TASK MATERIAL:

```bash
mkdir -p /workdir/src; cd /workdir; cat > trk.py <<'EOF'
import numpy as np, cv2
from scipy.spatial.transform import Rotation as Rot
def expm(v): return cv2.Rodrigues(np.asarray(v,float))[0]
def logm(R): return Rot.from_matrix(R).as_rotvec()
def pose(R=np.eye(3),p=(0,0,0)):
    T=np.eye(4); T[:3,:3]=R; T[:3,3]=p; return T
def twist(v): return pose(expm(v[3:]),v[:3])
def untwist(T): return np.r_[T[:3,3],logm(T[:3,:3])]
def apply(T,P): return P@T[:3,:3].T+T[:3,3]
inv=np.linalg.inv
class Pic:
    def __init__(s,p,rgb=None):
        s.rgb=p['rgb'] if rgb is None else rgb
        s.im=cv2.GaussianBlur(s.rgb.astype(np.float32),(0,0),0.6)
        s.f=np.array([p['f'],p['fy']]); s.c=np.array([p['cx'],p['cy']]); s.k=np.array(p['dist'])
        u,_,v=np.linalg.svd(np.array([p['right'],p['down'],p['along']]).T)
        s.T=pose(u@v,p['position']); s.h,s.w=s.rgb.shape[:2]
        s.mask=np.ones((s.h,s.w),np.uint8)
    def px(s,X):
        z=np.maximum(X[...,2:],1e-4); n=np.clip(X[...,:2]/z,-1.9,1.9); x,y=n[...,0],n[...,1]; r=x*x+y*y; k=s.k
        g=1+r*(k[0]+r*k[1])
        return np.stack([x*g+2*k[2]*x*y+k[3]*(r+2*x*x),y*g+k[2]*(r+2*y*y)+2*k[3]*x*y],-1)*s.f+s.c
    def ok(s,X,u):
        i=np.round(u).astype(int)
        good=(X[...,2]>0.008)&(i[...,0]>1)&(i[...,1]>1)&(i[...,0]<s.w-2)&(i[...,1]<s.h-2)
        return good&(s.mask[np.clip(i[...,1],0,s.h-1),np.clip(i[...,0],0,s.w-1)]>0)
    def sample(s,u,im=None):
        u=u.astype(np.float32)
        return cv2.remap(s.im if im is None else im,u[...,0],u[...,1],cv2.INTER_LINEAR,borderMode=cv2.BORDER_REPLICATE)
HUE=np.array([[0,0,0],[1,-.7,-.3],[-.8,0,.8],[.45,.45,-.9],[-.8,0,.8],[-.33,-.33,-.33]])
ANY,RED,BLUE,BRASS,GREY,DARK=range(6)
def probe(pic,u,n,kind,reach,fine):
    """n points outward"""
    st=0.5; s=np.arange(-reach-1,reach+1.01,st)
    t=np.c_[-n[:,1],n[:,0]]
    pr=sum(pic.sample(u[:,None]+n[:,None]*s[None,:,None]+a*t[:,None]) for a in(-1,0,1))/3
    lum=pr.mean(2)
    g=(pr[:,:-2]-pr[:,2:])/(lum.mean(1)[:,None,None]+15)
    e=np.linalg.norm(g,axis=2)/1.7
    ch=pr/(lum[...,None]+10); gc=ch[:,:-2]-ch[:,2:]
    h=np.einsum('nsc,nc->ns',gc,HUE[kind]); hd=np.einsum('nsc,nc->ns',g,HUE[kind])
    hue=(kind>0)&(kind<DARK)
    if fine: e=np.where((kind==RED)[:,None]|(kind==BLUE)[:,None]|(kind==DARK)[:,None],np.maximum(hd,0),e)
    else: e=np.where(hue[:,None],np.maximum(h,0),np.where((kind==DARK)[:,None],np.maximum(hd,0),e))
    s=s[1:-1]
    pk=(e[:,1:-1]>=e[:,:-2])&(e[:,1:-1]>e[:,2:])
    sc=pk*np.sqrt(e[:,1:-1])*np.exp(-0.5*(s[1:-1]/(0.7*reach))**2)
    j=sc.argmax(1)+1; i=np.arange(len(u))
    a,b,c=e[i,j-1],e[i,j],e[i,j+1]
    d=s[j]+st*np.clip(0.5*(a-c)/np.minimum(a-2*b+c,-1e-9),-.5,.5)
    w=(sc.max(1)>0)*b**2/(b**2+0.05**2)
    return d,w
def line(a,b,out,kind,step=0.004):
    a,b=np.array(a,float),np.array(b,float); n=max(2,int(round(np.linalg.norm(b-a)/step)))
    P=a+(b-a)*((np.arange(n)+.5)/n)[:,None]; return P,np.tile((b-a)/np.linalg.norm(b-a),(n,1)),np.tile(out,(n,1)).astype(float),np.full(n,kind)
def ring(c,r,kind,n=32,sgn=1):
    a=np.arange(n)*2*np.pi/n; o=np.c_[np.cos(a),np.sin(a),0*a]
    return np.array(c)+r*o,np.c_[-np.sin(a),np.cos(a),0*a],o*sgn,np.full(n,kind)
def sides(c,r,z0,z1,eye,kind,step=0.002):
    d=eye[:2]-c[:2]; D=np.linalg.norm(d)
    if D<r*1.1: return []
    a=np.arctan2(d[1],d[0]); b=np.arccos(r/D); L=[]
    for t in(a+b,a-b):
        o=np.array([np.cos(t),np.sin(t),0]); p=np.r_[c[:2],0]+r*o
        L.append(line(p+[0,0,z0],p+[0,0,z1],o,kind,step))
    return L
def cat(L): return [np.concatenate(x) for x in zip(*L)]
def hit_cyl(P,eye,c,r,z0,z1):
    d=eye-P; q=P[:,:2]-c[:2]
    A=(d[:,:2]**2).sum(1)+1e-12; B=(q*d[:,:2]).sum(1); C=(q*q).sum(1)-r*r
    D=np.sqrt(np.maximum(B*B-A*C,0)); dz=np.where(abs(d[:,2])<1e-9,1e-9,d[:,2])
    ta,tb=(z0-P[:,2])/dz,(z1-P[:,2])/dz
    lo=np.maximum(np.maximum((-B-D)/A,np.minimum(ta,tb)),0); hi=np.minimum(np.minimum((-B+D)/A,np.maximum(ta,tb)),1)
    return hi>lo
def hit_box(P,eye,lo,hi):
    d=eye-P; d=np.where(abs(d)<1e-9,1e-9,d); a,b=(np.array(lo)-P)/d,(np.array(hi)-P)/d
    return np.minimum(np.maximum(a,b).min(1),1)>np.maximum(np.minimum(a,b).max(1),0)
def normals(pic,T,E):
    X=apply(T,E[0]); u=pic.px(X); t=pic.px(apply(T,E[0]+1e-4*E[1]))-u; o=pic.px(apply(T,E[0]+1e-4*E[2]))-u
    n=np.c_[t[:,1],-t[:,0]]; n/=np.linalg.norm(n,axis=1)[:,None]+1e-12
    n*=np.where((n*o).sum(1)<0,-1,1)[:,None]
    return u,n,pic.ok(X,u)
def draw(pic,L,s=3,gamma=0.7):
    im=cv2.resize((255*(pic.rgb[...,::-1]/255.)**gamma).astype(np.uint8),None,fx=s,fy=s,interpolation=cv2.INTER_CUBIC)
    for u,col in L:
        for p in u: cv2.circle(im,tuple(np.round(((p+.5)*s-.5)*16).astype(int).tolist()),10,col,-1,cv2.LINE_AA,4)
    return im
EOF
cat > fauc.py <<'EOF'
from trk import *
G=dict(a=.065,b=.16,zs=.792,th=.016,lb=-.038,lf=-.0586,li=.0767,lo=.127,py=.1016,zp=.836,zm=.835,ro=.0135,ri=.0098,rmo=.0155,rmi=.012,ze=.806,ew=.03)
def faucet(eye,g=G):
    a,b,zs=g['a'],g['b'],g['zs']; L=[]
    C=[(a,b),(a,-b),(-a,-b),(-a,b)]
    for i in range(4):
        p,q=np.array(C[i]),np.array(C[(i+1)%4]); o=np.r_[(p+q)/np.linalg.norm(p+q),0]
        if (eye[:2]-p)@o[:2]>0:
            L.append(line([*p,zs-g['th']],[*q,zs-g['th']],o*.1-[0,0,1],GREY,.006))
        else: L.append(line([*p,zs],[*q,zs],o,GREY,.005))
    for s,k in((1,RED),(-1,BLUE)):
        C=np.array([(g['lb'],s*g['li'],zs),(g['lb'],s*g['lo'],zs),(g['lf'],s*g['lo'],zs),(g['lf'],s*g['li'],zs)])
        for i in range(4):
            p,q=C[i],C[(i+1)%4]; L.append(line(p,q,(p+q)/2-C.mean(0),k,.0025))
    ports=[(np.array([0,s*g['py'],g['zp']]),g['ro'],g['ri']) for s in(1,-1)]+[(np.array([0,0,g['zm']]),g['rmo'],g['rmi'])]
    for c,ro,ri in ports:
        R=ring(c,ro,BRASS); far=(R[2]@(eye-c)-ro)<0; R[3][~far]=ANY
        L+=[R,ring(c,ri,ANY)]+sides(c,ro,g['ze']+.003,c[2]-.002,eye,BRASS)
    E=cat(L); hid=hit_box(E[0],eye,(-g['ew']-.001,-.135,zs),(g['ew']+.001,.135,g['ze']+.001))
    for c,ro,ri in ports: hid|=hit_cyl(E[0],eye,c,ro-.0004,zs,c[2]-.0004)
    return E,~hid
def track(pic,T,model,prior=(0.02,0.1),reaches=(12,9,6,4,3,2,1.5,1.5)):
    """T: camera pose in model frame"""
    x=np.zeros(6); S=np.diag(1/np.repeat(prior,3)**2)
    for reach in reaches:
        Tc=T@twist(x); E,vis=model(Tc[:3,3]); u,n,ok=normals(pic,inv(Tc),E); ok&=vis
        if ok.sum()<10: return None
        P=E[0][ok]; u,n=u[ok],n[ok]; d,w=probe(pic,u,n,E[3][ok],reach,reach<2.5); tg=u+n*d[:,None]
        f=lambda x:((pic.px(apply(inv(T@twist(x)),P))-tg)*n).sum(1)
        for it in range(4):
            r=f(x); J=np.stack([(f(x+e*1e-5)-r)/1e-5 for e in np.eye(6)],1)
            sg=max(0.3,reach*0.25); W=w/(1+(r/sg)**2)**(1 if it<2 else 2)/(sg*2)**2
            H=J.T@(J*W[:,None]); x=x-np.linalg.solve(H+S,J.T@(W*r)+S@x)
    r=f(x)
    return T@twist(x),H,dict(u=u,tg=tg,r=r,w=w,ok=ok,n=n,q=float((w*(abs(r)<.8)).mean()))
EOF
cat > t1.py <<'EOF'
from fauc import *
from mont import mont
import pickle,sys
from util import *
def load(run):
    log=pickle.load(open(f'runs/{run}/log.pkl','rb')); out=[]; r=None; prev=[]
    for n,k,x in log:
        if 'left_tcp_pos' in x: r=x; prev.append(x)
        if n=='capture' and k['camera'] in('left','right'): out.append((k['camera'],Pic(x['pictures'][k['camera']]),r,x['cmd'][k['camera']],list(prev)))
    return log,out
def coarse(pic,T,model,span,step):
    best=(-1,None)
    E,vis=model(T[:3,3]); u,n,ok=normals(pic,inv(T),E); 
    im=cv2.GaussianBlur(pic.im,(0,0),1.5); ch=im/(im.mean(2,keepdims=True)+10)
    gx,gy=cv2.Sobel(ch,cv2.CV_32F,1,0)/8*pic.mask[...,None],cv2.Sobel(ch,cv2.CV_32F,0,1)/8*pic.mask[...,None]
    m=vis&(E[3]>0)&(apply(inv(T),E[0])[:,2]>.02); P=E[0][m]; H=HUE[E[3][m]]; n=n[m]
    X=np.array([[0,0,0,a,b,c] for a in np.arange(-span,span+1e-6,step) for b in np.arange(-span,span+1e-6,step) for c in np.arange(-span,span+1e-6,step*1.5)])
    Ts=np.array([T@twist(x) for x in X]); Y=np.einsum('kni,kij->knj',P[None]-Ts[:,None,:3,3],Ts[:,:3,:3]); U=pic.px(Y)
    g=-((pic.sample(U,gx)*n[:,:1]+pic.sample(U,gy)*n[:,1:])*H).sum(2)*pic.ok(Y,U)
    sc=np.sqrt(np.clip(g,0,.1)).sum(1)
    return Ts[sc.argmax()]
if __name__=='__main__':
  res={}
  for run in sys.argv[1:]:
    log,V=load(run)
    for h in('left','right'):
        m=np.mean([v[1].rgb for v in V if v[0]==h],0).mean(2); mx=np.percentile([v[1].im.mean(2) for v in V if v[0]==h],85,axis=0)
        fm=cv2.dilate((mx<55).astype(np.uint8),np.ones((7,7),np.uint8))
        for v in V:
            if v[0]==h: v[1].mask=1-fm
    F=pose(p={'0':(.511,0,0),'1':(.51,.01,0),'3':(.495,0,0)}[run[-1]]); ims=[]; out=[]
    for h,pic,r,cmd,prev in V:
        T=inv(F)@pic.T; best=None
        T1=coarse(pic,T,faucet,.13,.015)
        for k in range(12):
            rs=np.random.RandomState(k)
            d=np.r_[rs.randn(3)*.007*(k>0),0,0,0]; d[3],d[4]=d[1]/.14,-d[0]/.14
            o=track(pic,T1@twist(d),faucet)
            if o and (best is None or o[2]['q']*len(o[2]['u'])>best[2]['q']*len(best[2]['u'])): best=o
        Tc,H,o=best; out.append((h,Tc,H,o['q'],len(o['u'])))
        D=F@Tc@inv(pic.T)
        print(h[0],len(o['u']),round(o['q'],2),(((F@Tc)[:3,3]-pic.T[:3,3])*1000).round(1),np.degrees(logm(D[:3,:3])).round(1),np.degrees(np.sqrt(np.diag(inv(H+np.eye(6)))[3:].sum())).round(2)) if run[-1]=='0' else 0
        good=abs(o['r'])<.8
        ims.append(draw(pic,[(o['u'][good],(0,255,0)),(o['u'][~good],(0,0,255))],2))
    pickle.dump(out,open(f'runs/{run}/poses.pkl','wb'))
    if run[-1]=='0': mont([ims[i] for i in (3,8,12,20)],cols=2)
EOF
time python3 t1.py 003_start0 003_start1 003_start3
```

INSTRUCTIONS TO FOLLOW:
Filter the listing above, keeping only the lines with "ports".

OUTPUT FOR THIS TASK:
    ports=[(np.array([0,s*g['py'],g['zp']]),g['ro'],g['ri']) for s in(1,-1)]+[(np.array([0,0,g['zm']]),g['rmo'],g['rmi'])]
    for c,ro,ri in ports:
    for c,ro,ri in ports: hid|=hit_cyl(E[0],eye,c,ro-.0004,zs,c[2]-.0004)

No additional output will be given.